In December 2001, Angel-Osorio filed a request for asylum and withholding of removal. On 22 March 2002, the Immigration and Naturalization Service (INS) issued a notice to appear, charging that Angel-Osorio was subject to removal as a nonimmigrant who had remained in the United States for a time longer than permitted. Before the immigration judge (“IJ”), Angel-Osorio conceded his removability and requested asylum, withholding of removal, and relief under the United Nations Convention Against Torture and Other Cruel, Inhuman and Degrading Treatment or Punishment (“CAT”), 8 C.F.R. § 208.16(c). 1 The government then submitted the 2001 and 2002 U.S. State Department’s Country Reports on Human Rights Practices for Colombia, which stated that the FARC is a guerrilla group well-known, inter alia, for killing, attacking, and threatening military personnel and citizens who do not cooperate with them, and for kidnaping and threatening business owners for refusing to comply with the FARC’s “Law 002,” which demands taxes from anyone with assets of over one million pesos.

During his asylum hearing, Angel-Osorio further alleged that, since 1999, three of his family’s business associates, including his uncle, have been kidnaped and ransomed by the FARC. His wife and son, however, have remained in Colombia without incident. While his father has received threats from the FARC, he has not been harmed.

In an oral decision, the IJ found that Angel-Osorio was credible but, nonetheless, did not establish eligibility for asylum. Specifically, the IJ could not find that the FARC’s demand for war tax related to his political activities or any other protected ground. Even if Angel-Osorio was targeted for his political activities, the IJ concluded that the harassment against him did not amount to past persecution nor did it establish a well-founded fear of future persecutions.

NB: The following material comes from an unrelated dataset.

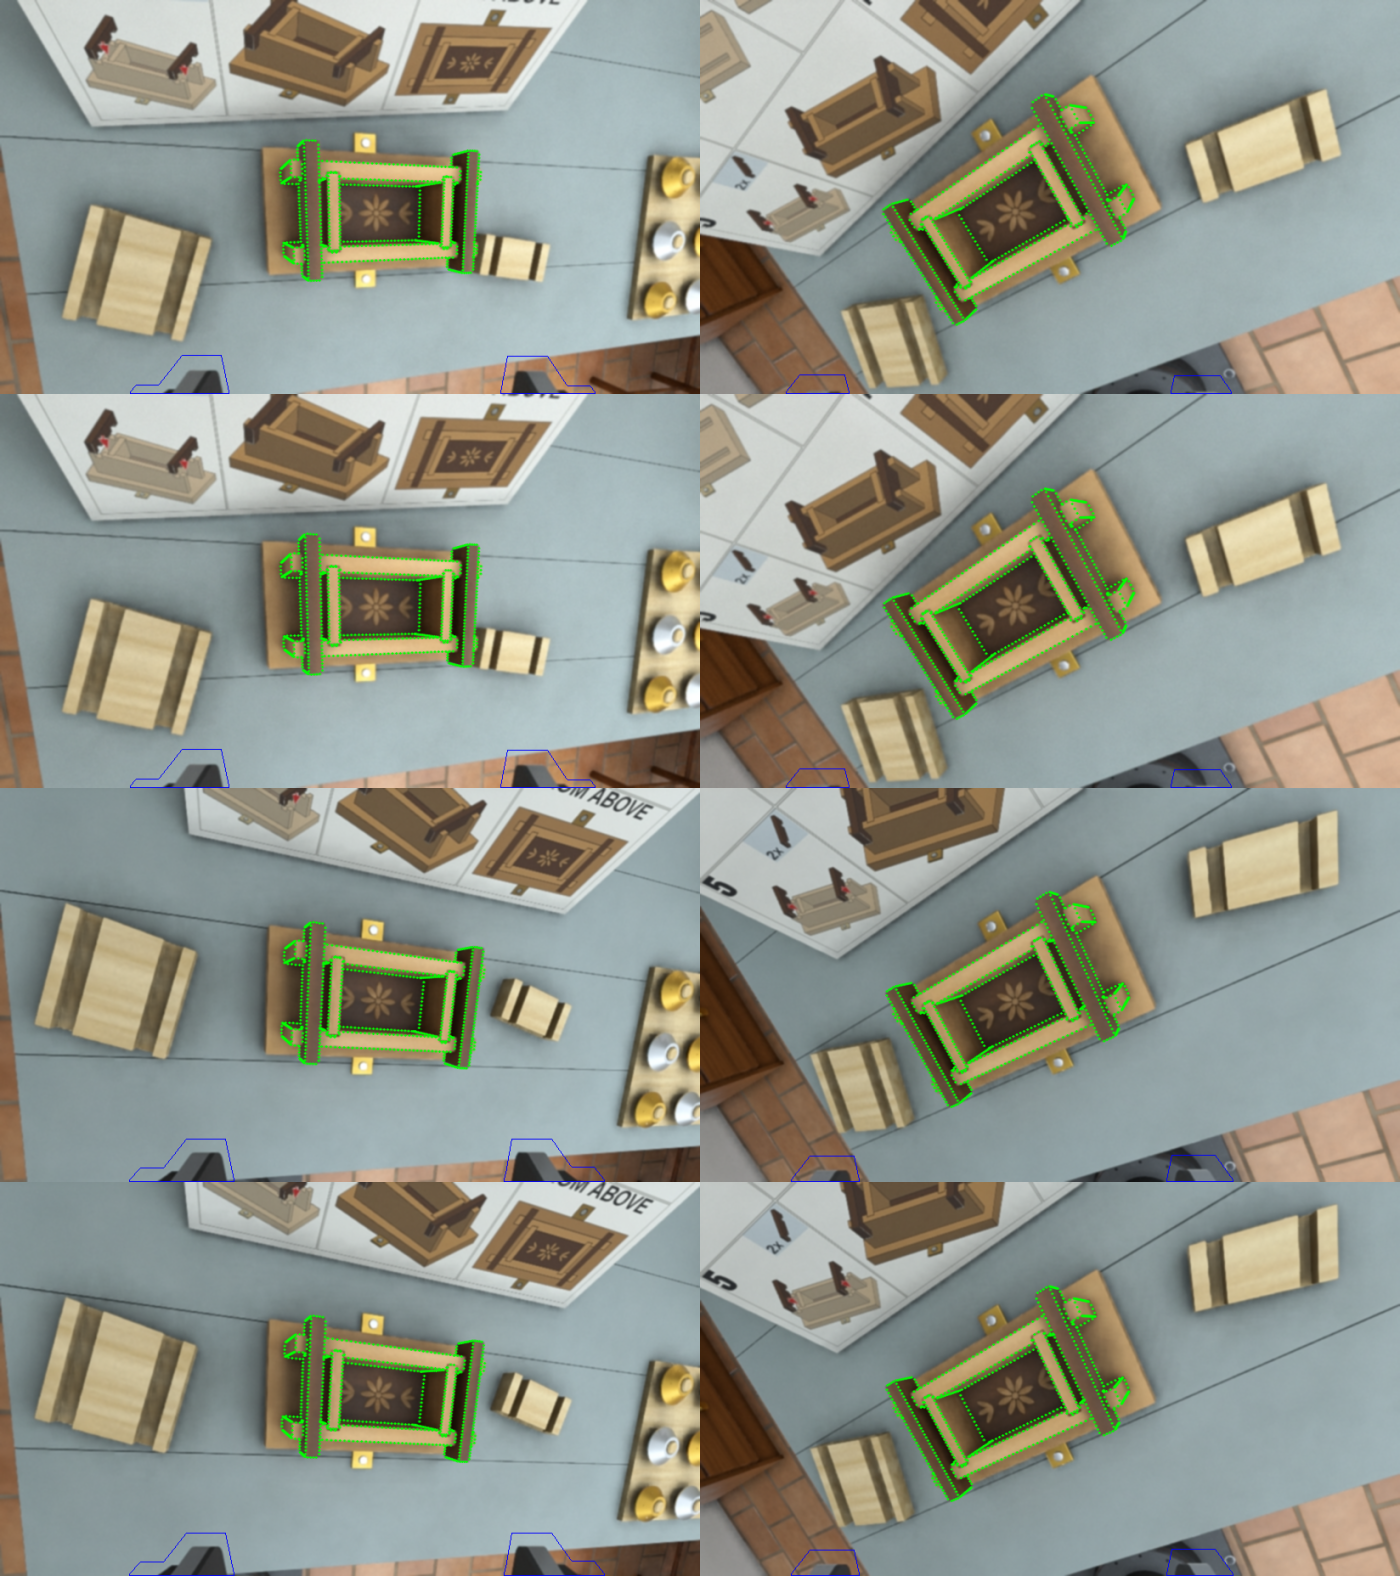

Angel-Osorio appealed to the BIA, arguing that, since his life was threatened numerous times by the FARC, the IJ erred by finding that he failed to establish past persecution. He argued that he was targeted because: (1) the FARC saw him as a collaborator with the government; (2) he was a member of a political party adverse to the guerrillas; and (3) he refused to pay the war tax. He further contended that, because he established past persecution, he was entitled to a presumption of future persecution, which the government failed to rebut. Without opinion, the BIA affirmed the IJ’s decision. In his petition, Angel-Osorio argues that the BIA committed error by not finding that the threats and harassment he endured fell within the level of persecution required by the Immigration and Nationality Code.

*898 II. DISCUSSION

A. Standard of Review

We only review the BIA’s decision, “except to the extent that it expressly adopts the IJ’s opinion.” Al Najjar v. Ashcroft, 257 F.3d 1262, 1284 (11th Cir. 2001). “Insofar as the [BIA] adopts the IJ’s reasoning, we will review the IJ’s decision as well.” Id. In this case, because the BIA expressly adopted the IJ’s decision, we will review the IJ’s decision as if it were the BIA’s. See id. To the extent that the IJ’s decision was based on a legal determination, review is de novo. Mohammed v. Ashcroft, 261 F.3d 1244, 1247-48 (11th Cir.2001). The IJ’s factual determinations, however, are reviewed “under the highly deferential substantial evidence test,” which requires us to “view the record in the light most favorable to the [IJ]’s decision and draw all reasonable inferences in favor of that decision.” Adefemi v. Ashcroft, 386 F.3d 1022, 1026-27 (11th Cir.2004)(en banc), cert. denied, -— U.S. -, 125 S.Ct. 2245, 161 L.Ed.2d 1063 (2005). We “must affirm the [IJ]’s decision if it is ‘supported by reasonable, substantial, and probative evidence on the record considered as a whole.” ’ Al Najjar, 257 F.3d at 1284 (quoting Lorisme v. INS, 129 F.3d 1441, 1444-45 (11th Cir.1997)).